A separate case, taken by Jolyon Maugham QC, had argued that the new withdrawal deal contravened existing law, the Taxation (Cross-border Trade) Act 2018, Section 55, stipulating it was "unlawful for Her Majesty's government to enter into arrangements under which Northern Ireland forms part of a separate customs territory to Great Britain". However this action failed.
Lord Pentland rejected the case stating:
"The orders sought would unquestionably interfere to a major extent to the proposed proceedings in parliament. I cannot see that it would be right for parliament to be invited to consider a draft treaty which the court had suspended on the basis that it was unlawful. It is a cardinal principle of constitutional law that the courts should not intrude on the legitimate affairs and processes of parliament."
With Brexit uncertainty continuing to hit business EY warned that UK quoted companies had issued the highest profit warnings in 2019 since 2008. However, Chancellor Sajid Javid refused to release economic impact data on the latest withdrawal deal despite cross-party calls stating it would be "incomprehensibly irresponsible" not to do so. Hilary Benn had also written to Stephen Barclay, the Brexit Secretary, calling for publication of this data. “One was produced in November last year modelling a number of scenarios” stated the Chancellor. It was “still out there” and “anyone can look it up”.
The Chancellor insisted that the PM’s revised proposals would be “good for the economy”, and that even if there were costs it would be “good for the fabric of our democracy” in getting Brexit agreed.
The government’s own estimates published last year suggested thatan agreement similar to Boris Johnson’s deal proposing a limited free trade deal with the EU, would take 6.7% from the UK GDP, making people on average £2,250 a year poorer by 2034. The former PM, Theresa May’s deal would have resulted in a smaller 2.1% impact over the same period.
The May deal had envisaged a customs partnership with the EU whereas the Johnson deal saw the UK outside the customs union with complex tariff and separate arrangements for Northern Ireland. The UK, except Northern Ireland, would move away from EU regulations setting its own rules or adopting those of other trading partners including America. The principles of freedom of movement would no longer apply and services making up 80% of the economy were not included in either version of the deal.
Meanwhile UK manufacturers were being hit with the first US tariffs imposed as a result of a 15 year old aerospace dispute concerning illegal state aids between Airbus, the European firm, and US rival, Boeing. Products ranging from Scotch whisky, biscuits, and luxury cashmere and Savile Row suits were hit with 25%-40% tariffs from 18thOctober.

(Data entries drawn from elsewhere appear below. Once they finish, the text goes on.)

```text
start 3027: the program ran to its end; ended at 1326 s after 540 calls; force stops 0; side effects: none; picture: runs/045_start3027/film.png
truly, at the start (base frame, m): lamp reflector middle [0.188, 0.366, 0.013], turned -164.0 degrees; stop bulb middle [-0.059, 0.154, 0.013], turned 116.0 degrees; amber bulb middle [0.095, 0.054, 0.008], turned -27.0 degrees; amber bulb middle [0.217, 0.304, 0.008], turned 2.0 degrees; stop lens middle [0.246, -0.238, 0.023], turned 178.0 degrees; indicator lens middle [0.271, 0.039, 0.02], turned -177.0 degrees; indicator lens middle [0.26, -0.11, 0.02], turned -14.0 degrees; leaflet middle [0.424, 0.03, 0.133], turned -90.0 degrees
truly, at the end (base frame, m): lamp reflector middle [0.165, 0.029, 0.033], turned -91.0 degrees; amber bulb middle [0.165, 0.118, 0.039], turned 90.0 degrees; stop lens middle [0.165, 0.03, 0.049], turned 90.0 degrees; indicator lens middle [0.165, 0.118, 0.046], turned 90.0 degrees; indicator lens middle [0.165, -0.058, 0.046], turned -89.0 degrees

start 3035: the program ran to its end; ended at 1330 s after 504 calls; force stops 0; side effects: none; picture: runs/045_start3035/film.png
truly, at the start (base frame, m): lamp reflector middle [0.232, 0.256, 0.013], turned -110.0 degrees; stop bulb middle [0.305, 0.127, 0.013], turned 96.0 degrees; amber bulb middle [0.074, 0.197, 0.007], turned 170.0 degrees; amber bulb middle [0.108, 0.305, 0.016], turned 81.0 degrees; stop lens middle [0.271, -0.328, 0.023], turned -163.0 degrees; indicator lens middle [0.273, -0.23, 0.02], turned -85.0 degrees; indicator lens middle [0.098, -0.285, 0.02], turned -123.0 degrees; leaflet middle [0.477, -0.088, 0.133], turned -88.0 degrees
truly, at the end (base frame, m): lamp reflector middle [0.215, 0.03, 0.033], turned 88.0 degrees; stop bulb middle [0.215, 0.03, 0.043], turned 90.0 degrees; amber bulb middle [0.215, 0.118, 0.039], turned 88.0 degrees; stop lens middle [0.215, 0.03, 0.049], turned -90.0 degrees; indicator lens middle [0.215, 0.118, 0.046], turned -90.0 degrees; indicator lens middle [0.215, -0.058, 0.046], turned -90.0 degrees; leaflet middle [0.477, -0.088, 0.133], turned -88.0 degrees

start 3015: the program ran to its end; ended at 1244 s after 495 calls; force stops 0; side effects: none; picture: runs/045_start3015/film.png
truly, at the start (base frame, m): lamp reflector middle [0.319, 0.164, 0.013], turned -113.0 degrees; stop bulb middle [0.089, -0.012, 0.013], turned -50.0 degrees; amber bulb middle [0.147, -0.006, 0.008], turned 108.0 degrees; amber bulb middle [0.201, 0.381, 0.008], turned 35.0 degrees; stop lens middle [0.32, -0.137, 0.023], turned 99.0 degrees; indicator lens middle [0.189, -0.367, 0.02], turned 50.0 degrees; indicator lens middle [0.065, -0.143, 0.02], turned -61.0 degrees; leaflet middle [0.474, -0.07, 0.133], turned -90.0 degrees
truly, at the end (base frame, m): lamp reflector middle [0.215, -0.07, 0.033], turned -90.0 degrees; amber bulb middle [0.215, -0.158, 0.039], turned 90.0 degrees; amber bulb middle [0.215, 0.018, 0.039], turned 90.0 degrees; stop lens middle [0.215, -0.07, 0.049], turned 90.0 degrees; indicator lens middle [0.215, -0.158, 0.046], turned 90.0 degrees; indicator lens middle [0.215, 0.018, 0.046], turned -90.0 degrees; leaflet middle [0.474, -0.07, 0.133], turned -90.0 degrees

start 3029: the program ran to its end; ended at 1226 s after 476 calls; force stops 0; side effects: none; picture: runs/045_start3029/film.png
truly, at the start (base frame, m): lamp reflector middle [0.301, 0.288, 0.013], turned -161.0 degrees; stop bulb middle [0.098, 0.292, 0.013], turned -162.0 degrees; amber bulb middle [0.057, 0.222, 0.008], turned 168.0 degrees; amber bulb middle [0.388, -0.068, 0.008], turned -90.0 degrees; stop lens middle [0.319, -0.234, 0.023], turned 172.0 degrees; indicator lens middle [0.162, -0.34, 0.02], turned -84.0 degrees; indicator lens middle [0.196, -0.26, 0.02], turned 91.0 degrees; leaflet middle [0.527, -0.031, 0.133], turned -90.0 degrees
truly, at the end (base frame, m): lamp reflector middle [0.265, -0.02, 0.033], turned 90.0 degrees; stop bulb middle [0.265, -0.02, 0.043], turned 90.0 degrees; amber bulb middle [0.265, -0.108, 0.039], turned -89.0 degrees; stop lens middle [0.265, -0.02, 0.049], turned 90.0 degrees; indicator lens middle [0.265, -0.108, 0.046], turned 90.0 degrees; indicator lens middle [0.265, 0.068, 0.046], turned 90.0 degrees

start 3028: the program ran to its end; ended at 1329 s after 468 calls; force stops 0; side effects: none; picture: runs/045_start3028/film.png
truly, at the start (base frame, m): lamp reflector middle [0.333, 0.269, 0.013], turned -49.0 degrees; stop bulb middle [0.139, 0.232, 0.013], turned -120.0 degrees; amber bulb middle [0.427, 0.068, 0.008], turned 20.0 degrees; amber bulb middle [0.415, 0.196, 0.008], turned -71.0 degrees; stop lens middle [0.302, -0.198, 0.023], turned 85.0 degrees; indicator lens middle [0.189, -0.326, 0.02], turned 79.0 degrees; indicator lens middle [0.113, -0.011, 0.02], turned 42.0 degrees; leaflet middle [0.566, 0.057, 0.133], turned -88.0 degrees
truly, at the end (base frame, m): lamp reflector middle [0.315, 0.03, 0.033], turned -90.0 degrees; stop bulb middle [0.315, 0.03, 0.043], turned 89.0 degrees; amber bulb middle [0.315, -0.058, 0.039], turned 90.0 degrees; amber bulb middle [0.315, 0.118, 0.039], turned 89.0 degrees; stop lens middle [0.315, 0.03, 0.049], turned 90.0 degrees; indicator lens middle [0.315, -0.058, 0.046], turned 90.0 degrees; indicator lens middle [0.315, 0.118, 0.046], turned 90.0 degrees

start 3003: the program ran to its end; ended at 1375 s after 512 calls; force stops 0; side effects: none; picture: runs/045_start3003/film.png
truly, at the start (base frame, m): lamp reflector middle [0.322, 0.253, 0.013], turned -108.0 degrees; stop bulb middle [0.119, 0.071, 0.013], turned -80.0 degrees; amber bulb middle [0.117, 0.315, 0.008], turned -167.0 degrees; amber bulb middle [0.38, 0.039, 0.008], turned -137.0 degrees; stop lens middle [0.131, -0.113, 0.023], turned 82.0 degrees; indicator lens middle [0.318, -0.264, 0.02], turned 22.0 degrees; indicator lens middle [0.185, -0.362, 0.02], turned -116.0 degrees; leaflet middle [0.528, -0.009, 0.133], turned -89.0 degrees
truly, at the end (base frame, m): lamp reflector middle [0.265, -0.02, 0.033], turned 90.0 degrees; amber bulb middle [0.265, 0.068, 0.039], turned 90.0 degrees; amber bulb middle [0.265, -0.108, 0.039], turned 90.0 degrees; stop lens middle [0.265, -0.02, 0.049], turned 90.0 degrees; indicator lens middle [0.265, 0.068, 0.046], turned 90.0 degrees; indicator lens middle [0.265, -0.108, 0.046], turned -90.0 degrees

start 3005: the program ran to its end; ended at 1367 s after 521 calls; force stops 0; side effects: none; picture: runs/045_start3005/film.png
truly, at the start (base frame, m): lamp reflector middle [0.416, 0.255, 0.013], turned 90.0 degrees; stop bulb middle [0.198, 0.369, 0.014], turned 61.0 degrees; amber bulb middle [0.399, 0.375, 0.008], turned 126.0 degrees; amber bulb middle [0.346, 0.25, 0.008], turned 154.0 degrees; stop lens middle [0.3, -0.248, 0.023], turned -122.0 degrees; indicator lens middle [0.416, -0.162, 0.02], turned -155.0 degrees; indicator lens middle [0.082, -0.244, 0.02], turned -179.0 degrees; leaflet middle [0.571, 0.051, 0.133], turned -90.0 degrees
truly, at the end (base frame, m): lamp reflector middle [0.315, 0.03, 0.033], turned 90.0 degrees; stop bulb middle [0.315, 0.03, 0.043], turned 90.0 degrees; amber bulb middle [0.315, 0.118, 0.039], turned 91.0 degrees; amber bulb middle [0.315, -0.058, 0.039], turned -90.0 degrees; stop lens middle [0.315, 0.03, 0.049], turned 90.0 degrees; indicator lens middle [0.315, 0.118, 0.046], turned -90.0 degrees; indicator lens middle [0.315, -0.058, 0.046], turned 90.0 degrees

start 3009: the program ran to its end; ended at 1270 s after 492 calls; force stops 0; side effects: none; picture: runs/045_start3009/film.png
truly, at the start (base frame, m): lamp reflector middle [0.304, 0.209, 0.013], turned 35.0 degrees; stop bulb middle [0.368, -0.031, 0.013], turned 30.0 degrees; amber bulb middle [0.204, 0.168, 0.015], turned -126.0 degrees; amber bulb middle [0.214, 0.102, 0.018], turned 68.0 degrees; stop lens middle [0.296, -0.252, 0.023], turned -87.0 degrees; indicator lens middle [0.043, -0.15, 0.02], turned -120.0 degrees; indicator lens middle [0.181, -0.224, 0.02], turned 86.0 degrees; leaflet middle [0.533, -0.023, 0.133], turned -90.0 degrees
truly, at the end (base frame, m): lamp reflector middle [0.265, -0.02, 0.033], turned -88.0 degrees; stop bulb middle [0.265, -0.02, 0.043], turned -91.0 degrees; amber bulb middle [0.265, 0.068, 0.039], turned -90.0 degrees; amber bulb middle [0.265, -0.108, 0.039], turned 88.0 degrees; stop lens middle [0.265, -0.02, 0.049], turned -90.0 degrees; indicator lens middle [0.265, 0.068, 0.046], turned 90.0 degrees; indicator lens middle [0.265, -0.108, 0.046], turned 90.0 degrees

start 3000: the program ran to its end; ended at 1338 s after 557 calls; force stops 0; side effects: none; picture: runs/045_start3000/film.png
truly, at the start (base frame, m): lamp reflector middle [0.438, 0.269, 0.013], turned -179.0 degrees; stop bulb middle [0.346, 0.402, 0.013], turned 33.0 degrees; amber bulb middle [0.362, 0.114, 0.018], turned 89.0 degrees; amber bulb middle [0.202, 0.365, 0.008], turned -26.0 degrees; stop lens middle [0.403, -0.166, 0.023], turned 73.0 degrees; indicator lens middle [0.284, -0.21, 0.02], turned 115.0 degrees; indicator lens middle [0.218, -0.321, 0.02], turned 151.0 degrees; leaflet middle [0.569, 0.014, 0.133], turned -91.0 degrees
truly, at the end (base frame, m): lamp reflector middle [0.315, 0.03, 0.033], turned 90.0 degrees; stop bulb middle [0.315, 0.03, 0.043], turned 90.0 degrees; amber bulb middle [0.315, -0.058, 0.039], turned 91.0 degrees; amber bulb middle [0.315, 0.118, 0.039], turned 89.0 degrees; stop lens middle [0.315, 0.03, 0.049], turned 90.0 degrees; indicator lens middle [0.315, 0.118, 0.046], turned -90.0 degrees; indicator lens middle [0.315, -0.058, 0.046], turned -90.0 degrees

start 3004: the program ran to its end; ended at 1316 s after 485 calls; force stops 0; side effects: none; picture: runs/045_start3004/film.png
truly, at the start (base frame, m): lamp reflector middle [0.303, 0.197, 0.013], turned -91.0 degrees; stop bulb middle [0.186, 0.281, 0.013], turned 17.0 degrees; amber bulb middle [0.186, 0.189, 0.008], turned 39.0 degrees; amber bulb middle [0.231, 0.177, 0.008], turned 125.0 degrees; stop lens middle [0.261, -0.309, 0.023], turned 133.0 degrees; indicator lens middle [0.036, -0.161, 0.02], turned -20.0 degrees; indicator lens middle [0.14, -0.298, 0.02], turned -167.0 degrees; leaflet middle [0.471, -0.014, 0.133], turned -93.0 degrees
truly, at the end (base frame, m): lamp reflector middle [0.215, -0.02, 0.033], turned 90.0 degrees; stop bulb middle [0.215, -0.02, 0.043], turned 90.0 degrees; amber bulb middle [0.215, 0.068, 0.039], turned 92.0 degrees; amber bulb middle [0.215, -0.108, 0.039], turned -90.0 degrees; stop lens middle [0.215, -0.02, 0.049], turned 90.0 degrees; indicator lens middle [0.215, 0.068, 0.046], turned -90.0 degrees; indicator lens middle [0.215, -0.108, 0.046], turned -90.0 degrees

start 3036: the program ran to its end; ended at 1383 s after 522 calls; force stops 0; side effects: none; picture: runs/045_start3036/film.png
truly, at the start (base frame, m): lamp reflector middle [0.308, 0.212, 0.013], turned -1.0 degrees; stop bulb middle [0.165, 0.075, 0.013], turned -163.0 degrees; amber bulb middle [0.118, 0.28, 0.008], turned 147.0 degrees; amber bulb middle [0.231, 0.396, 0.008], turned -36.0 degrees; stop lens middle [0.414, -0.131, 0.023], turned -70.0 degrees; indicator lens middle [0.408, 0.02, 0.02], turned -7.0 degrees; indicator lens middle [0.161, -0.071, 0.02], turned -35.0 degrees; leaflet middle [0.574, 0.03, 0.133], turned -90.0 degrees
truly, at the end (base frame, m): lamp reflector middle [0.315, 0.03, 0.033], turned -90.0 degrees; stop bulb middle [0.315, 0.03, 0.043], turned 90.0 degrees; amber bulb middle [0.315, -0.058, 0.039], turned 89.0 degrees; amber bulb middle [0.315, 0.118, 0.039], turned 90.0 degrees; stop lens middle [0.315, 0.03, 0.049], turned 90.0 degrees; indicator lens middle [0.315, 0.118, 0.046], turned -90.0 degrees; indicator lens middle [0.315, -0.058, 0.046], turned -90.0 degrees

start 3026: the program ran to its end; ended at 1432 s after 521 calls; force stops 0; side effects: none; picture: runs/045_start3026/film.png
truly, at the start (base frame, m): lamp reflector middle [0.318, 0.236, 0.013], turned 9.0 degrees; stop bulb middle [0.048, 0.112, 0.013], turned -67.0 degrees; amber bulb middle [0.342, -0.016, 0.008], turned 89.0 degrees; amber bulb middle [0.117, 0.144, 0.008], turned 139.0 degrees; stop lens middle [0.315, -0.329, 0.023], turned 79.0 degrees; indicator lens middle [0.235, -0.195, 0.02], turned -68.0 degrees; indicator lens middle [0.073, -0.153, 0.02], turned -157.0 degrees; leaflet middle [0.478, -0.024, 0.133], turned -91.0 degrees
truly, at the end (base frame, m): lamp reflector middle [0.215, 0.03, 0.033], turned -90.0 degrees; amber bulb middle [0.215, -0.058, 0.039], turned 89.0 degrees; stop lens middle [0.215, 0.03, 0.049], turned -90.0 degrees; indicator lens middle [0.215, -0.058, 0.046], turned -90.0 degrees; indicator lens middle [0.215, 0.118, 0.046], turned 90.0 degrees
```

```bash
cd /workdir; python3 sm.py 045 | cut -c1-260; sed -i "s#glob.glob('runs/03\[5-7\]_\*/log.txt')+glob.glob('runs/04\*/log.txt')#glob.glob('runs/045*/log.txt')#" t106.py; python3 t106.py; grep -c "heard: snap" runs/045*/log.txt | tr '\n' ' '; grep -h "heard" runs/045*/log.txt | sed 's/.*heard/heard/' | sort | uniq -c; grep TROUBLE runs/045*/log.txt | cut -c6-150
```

Carolyn Fairburn, Director General of the CBI continued to stress the ongoing concerns of many in the business community whose business models have been built on a forty year development process leading to integrated markets and frictionless supply chains. “Decades of free and frictionless trade with the UK’s largest market, forged by thousands of firms big and small, must not be abandoned. Frictionless EU trade and regulatory alignment is vital for UK prosperity and jobs.”
Whatever happens time is of the essence. The European Union is embarking on the conclusion of its next round of planning ahead of its mid-term multi-annual financial framework (MFF) requiring firm decisions to be made by its partners. Effectively the UK needs to be either in or out by April 2020.